From 1980 to 1981, Ogunlesi served as a law clerk to Associate Justice Thurgood Marshall of the United States Supreme Court. Ogunlesi was an attorney in the corporate practice group of the New York City law firm of Cravath, Swaine & Moore, where he had been a summer associate while studying for his M.B.A. In 1983, Ogunlesi joined the investment bank First Boston as an advisor on a Nigerian gas project.  At First Boston, he worked in the Project Finance Group, advising clients on transactions and financings and has worked on transactions in North and South America, the Caribbean, Europe, the Middle East, Africa and Asia.

From 1997 to 2002, he was the Head of the Global Energy Group of the by then renamed Credit Suisse First Boston (CSFB). In 2002, Ogunlesi was appointed Global Head of CSFB’s Investment Banking Division. Also in 2002, he served as a member of Credit Suisse’s Executive Board and Management Committee. From 2004 to 2006, Ogunlesi was Executive Vice Chairman and Chief Client Officer of CSFB. In July 2006, Ogunlesi started the private equity firm, Global Infrastructure Partners (GIP), a joint venture whose initial investors included Credit Suisse and General Electric. He currently serves as Chairman and Managing Partner.



Acquisition

In 2006, GIP bought London City Airport. In 2009, GIP acquired the majority in London Gatwick Airport in a deal worth £1.455 billion. The Nigerian press has given him the nickname, “The Man Who Bought Gatwick Airport.” GIP also owns Edinburgh Airport, which they bought in 2012, and Nuovo Trasporto Viaggiatori, which they bought in February 2018.

Additional Work  

Ogunlesi is a member of the District of Columbia Bar Association.

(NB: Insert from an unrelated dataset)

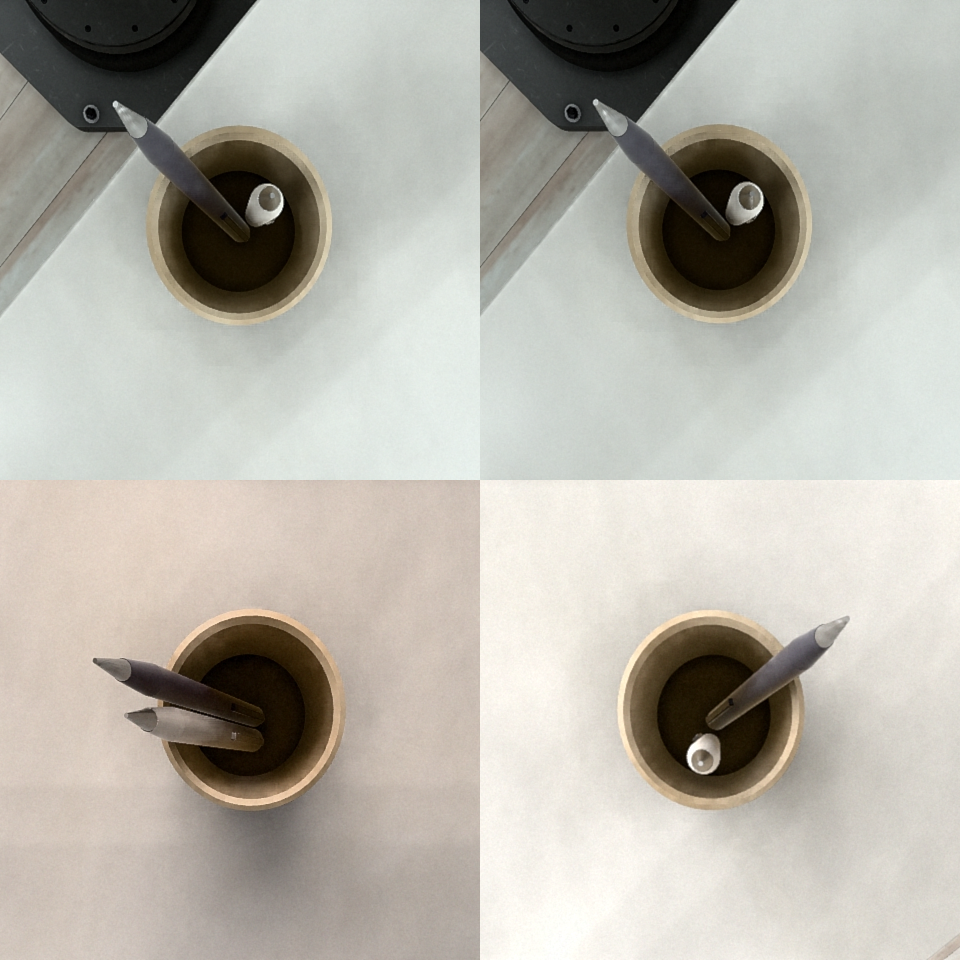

While working at Credit Suisse First Boston, he was a lecturer at Harvard Law School and the Yale School of Management, where he taught a course on transnational investment projects in emerging countries. In October 2012, Ogunlesi was appointed to the Board of Directors at Goldman Sachs. On July 24, 2014, he was named Lead Director. In December 2016, it was announced that Ogunlesi, among other business leaders, would be part of Donald Trump’s Strategic and Policy Forum, which was disbanded on Aug 16, 2017.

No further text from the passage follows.